Dalam pasal tersebut dijelaskan, DPR bisa menyandera badan hukum atau warga masyarakat selama 30 hari bila tidak hadir setelah tiga kali panggilan setelah berkoordinasi dengan polisi.
Anggota Komisi III DPR Masinton Pasaribu mengatakan, di beberapa negara, lembaga parlemen diberikan kewenangan pemanggilan paksa. Karenanya, pasal tersebut menjadi wajar diterapkan di Indonesia.
Namun, politikus PDI Perjuangan ini membantah ketika dikatakan aturan tersebut memunculkan tindakan arogansi dan otoriter dari badan legislatif itu.
"Ya di negara mana juga kewenangan parlemen karena dia adalah representasi perwakilan rakyat, maka dia diberi kewenangan untuk melakukan pemanggilan siapapun.

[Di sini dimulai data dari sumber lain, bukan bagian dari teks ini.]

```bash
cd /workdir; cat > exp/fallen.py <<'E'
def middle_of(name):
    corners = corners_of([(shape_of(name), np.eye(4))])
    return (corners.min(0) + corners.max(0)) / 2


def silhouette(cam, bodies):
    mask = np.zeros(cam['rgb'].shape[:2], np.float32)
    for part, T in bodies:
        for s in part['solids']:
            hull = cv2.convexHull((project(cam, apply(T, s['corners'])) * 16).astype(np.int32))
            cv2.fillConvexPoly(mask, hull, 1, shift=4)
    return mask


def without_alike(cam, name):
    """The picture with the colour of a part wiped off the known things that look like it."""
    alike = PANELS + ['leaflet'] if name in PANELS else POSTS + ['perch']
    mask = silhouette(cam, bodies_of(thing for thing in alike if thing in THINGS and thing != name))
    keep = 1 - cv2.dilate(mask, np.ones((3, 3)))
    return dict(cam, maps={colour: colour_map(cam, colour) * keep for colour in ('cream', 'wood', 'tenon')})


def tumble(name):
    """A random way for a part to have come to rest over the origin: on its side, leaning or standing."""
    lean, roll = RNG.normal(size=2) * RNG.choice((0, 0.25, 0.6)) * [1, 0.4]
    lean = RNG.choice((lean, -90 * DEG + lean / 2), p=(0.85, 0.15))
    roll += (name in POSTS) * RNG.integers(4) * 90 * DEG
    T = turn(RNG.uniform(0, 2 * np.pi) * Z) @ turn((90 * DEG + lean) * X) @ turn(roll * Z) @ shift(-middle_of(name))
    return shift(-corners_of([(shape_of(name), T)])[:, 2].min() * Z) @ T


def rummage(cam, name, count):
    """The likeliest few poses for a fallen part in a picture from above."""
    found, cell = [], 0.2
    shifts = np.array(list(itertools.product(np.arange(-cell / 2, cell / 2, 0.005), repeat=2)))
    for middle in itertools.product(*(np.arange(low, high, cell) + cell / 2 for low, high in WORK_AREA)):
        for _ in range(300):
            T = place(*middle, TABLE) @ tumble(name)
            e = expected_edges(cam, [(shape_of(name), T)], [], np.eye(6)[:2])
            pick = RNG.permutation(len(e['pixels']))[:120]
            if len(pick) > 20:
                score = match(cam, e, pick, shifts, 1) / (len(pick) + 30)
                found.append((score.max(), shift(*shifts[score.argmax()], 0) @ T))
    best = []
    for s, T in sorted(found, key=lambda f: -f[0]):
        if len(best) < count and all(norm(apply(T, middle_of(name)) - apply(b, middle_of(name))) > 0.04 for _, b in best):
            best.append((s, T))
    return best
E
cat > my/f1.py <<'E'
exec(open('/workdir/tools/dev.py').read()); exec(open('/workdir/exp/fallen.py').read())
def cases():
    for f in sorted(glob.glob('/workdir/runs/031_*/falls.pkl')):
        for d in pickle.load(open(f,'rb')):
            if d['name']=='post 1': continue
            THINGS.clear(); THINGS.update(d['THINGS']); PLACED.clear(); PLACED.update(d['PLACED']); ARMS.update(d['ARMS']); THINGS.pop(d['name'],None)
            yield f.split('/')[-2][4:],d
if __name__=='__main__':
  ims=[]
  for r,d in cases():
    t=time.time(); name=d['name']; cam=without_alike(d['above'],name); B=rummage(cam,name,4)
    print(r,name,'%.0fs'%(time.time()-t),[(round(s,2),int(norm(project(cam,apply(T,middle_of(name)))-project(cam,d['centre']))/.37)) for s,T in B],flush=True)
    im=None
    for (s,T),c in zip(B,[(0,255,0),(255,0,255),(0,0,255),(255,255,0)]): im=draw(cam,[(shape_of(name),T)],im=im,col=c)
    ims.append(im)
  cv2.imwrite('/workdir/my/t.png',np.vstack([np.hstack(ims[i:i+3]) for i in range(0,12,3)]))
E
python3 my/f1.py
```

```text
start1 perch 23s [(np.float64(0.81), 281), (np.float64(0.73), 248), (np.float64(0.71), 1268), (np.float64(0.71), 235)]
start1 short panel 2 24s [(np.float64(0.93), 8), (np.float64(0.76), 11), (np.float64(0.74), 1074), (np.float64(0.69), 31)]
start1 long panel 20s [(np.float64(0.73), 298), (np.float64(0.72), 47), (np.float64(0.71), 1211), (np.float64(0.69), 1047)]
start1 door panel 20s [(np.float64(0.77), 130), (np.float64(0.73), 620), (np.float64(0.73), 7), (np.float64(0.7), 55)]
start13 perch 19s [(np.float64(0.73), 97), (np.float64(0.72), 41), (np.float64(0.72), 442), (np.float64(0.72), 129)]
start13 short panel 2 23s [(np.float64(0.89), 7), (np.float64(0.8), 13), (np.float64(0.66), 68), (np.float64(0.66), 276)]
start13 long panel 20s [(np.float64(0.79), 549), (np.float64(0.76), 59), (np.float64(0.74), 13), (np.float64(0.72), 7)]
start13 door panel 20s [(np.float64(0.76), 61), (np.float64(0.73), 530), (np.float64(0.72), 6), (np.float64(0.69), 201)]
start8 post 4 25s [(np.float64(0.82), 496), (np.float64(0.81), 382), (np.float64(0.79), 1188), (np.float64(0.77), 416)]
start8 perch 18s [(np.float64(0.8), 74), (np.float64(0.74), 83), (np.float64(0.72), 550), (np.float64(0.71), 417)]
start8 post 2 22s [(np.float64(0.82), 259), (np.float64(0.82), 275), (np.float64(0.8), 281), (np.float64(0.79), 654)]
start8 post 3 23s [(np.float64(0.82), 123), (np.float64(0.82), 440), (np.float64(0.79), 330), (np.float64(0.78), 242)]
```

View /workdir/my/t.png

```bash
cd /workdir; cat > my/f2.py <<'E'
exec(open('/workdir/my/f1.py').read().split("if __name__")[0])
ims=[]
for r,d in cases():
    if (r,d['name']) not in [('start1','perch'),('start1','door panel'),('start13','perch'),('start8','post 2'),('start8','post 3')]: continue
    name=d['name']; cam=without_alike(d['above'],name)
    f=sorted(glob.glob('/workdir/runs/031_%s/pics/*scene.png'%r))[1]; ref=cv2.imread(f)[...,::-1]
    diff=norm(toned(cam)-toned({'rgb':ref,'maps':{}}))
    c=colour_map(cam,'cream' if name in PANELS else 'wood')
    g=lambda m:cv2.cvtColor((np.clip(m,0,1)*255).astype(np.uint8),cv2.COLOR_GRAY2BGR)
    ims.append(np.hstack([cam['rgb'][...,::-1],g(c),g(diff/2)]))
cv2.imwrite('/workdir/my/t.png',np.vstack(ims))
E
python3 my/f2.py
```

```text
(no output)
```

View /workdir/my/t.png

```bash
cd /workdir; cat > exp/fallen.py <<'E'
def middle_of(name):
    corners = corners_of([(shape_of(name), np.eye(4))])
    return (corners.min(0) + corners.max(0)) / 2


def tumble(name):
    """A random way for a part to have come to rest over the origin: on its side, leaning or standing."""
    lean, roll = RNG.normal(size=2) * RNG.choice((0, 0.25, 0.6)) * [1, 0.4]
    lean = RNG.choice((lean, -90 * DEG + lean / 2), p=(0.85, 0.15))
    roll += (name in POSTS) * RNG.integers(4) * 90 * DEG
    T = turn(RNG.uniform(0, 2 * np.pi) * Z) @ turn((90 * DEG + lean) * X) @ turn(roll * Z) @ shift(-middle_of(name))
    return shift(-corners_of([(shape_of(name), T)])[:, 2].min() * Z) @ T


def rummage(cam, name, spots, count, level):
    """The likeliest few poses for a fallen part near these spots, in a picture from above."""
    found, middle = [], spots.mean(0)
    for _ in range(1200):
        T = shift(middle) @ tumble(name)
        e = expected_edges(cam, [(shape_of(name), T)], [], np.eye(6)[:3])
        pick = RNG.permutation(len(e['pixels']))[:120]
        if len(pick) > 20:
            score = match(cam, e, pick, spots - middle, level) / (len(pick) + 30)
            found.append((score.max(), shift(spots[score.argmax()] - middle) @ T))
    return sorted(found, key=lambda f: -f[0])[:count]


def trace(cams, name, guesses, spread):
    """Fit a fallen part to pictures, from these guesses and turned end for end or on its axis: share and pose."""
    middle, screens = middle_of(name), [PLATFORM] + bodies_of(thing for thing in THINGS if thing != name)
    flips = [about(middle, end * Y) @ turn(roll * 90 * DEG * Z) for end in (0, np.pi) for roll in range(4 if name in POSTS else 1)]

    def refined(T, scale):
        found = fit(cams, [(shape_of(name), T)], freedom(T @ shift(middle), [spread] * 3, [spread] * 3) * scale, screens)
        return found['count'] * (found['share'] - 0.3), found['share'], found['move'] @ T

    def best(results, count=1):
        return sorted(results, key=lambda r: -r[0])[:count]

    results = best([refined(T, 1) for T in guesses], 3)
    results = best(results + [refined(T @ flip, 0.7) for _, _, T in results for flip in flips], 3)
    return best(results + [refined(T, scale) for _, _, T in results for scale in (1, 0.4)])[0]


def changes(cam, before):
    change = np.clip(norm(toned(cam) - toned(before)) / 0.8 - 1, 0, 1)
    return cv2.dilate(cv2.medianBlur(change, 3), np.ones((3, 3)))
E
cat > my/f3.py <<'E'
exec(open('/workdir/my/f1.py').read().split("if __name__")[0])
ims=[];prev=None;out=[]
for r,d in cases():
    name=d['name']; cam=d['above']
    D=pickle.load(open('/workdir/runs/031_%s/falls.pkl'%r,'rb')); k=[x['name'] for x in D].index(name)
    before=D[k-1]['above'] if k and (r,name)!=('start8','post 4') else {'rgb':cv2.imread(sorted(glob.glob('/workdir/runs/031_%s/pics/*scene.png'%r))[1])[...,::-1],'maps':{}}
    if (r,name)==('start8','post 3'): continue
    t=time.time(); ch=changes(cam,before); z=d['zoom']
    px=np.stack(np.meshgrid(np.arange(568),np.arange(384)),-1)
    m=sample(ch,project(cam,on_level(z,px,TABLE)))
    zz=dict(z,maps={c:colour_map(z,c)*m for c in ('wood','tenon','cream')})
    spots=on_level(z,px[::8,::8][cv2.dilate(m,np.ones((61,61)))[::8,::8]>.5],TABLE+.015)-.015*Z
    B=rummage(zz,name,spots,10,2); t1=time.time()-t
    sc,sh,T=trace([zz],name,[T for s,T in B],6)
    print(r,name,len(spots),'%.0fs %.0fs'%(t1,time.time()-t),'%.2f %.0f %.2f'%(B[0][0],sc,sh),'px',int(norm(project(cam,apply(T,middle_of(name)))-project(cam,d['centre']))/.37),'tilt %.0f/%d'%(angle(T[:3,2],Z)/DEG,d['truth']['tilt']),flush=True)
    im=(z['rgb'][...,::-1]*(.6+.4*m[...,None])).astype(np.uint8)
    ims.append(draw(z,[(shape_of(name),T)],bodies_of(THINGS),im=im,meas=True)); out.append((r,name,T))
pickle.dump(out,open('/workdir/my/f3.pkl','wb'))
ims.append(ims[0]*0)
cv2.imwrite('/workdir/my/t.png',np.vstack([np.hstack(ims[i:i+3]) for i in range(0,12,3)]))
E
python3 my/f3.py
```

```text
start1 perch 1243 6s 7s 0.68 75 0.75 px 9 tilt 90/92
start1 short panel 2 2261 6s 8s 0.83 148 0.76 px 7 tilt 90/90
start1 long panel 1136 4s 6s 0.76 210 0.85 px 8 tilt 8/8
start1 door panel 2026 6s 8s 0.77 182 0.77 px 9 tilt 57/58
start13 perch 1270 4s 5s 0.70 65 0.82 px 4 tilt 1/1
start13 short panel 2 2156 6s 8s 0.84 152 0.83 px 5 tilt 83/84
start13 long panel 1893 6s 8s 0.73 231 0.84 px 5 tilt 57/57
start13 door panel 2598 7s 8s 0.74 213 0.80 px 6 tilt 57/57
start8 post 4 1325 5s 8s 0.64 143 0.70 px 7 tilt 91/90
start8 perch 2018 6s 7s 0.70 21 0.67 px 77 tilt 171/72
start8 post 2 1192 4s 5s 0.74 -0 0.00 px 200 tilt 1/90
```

Karena prinsip mekanisme kontrol adanya di DPR sebagai representasi rakyat yang dipilih melalui pemilu," kata Masinton di Kompleks Parlemen, Senayan, Jakarta, Jumat (9/2/2018).
Dengan aturan ini, DPR bisa memanggil paksa siapapun, termasuk pejabat KPK.
"Ya terhadap siapapun," kata politikus PDIP itu.
Namun, ada beberapa lembaga yang tidak bisa dipanggil paksa. Masinton mengatakan, mereka adalah duta besar asing yang berada di Indonesia.
"Setiap orang itu kalau duta besar kan dia punya ini sendiri, berlaku hukum di negaranya bukan kita," tuturnya.
Usulan ini muncul karena KPK
Anggota Komisi XI DPR Johnny G Plate tidak menampik, kemunculan pasal tersebut merupakan buntut dari sikap KPK yang menolak panggilan Panitia Khusus (Pansus) Hak Angket DPR untuk KPK.
"Isu ini kan muncul pada saat KPK tidak bisa menghadiri (panggilan KPK), lalu ada isu KPU. Tapi yang mencolok karena KPK, karena masalah KPK," kata Johnny.
"Yang menjadi pertanyaan, mengapa pada saat DPR memanggil tidak mau datang. Ya kalau dengan senang hati datang, tentu tidak perlu ada panggilan paksa. Sama seperti kalau dipanggil aparat hukum," tambah politikus Nasdem ini.